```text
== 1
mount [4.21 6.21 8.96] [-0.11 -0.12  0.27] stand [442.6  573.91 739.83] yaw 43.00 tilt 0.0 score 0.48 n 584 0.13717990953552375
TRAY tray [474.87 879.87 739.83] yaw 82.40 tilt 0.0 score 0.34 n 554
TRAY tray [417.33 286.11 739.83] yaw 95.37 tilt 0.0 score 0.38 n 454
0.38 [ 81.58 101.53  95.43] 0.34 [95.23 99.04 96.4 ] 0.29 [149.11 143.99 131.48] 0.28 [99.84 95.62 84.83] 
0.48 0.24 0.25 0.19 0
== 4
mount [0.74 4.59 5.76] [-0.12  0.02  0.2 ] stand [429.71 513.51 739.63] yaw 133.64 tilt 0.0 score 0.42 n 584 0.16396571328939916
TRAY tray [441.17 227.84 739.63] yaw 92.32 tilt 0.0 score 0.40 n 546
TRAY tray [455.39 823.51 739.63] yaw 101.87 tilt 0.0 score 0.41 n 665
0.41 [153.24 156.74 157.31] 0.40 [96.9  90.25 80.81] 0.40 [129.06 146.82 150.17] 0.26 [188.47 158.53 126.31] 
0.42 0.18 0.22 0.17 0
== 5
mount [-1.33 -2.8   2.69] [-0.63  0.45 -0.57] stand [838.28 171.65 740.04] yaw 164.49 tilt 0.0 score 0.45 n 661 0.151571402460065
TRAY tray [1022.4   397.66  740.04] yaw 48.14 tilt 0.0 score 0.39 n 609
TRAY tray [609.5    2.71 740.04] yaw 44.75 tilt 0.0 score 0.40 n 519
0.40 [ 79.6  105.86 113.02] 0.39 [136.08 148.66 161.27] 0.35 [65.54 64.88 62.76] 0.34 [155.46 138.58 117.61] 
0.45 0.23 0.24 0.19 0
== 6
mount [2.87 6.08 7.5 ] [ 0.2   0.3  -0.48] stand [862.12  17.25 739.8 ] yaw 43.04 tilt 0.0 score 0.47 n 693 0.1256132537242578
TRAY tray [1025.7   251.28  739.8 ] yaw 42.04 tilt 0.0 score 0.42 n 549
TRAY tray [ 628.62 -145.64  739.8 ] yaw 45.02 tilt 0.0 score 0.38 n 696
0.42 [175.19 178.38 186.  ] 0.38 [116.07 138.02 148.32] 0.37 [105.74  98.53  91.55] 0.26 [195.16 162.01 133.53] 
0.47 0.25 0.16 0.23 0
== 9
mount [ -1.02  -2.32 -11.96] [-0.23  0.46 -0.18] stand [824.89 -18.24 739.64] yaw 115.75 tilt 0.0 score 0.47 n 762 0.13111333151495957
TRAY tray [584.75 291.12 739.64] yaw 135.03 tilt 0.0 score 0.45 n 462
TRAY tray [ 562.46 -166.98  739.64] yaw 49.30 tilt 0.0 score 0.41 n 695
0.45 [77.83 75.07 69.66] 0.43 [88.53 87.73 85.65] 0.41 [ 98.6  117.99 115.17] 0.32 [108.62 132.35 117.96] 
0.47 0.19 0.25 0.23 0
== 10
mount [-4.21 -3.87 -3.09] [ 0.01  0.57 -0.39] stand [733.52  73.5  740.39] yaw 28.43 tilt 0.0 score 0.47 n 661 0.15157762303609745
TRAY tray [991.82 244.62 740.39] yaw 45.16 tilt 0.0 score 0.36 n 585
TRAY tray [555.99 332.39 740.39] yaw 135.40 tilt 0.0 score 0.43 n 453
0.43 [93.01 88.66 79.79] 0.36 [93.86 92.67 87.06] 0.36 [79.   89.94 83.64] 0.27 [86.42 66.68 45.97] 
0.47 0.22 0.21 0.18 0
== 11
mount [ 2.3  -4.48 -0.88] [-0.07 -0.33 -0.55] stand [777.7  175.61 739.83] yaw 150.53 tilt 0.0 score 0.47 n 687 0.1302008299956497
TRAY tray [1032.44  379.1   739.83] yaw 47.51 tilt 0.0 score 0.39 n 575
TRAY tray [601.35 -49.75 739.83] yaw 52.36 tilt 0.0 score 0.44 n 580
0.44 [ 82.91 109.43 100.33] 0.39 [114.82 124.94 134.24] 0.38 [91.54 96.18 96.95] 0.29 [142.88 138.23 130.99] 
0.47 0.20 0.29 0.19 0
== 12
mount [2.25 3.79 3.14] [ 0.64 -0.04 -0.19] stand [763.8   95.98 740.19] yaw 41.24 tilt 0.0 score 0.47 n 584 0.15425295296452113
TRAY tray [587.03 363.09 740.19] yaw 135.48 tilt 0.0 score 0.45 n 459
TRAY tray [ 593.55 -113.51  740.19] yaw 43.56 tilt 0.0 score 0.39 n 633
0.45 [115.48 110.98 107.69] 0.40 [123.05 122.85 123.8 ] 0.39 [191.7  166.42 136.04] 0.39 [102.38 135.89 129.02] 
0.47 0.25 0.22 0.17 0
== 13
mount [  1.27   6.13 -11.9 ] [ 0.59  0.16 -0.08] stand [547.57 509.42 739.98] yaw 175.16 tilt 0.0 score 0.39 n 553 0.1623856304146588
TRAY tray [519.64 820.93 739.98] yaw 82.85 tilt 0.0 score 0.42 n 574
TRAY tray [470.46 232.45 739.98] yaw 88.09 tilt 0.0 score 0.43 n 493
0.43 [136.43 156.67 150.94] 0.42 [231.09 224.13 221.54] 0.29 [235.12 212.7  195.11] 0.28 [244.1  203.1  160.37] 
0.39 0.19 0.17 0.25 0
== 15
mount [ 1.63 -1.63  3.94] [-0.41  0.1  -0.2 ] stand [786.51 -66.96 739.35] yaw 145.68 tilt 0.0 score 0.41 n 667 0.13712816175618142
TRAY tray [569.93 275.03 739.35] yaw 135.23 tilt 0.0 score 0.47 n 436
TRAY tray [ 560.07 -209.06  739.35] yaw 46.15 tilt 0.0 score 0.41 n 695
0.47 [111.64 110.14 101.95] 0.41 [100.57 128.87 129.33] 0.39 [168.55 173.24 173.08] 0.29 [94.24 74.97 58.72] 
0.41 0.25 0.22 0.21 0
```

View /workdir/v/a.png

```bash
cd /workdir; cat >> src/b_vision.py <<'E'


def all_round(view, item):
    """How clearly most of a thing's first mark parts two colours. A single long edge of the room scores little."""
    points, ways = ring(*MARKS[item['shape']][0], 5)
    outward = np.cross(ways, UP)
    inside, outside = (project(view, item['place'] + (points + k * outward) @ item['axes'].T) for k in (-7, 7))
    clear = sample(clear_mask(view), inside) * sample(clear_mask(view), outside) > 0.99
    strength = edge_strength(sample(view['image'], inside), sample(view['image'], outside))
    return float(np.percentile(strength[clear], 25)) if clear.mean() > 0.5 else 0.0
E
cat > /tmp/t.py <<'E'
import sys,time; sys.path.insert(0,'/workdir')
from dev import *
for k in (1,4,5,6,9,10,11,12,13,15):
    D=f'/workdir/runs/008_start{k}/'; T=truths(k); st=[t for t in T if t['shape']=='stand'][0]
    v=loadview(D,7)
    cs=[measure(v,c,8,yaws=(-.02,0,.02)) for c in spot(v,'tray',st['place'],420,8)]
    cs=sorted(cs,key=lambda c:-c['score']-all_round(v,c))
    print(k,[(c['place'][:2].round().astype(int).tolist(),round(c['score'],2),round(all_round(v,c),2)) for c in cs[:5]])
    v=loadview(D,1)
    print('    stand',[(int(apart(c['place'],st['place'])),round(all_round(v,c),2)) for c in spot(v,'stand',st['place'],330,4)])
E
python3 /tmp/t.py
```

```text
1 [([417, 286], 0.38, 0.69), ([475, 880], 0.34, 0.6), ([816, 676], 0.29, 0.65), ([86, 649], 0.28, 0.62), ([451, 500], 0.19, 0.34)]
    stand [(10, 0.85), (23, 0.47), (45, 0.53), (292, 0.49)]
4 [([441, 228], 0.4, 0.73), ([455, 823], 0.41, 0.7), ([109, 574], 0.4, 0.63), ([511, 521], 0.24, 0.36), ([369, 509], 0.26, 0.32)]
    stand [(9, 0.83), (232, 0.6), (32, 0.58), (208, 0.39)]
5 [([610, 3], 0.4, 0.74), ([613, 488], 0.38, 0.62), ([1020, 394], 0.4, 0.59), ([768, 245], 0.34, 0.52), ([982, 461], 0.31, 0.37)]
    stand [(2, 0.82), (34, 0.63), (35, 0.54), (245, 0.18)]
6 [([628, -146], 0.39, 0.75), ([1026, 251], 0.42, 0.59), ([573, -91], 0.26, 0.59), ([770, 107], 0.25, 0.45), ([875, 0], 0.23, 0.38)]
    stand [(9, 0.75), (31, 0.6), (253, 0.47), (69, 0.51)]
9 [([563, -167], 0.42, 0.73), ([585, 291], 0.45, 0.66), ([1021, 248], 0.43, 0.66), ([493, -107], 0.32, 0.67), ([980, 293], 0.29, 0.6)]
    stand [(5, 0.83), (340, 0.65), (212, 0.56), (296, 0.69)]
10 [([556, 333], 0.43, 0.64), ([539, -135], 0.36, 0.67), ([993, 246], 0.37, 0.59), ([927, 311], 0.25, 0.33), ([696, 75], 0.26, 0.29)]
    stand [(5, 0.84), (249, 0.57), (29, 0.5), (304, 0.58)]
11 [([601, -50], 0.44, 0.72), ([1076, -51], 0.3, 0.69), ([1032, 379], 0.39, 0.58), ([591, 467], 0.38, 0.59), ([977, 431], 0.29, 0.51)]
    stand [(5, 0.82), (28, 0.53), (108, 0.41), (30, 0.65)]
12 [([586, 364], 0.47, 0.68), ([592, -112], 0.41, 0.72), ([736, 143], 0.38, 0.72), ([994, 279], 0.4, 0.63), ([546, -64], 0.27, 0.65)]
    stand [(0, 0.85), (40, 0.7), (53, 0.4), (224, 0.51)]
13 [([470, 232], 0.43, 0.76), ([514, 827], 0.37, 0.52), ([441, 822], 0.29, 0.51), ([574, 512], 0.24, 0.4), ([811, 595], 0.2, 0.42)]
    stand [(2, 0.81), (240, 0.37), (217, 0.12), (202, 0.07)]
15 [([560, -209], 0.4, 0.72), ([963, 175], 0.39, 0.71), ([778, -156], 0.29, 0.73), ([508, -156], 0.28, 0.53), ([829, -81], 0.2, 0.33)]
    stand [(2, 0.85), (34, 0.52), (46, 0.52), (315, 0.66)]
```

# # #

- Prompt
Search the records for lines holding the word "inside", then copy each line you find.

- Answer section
    inside, outside = (project(view, item['place'] + (points + k * outward) @ item['axes'].T) for k in (-7, 7))
    clear = sample(clear_mask(view), inside) * sample(clear_mask(view), outside) > 0.99
    strength = edge_strength(sample(view['image'], inside), sample(view['image'], outside))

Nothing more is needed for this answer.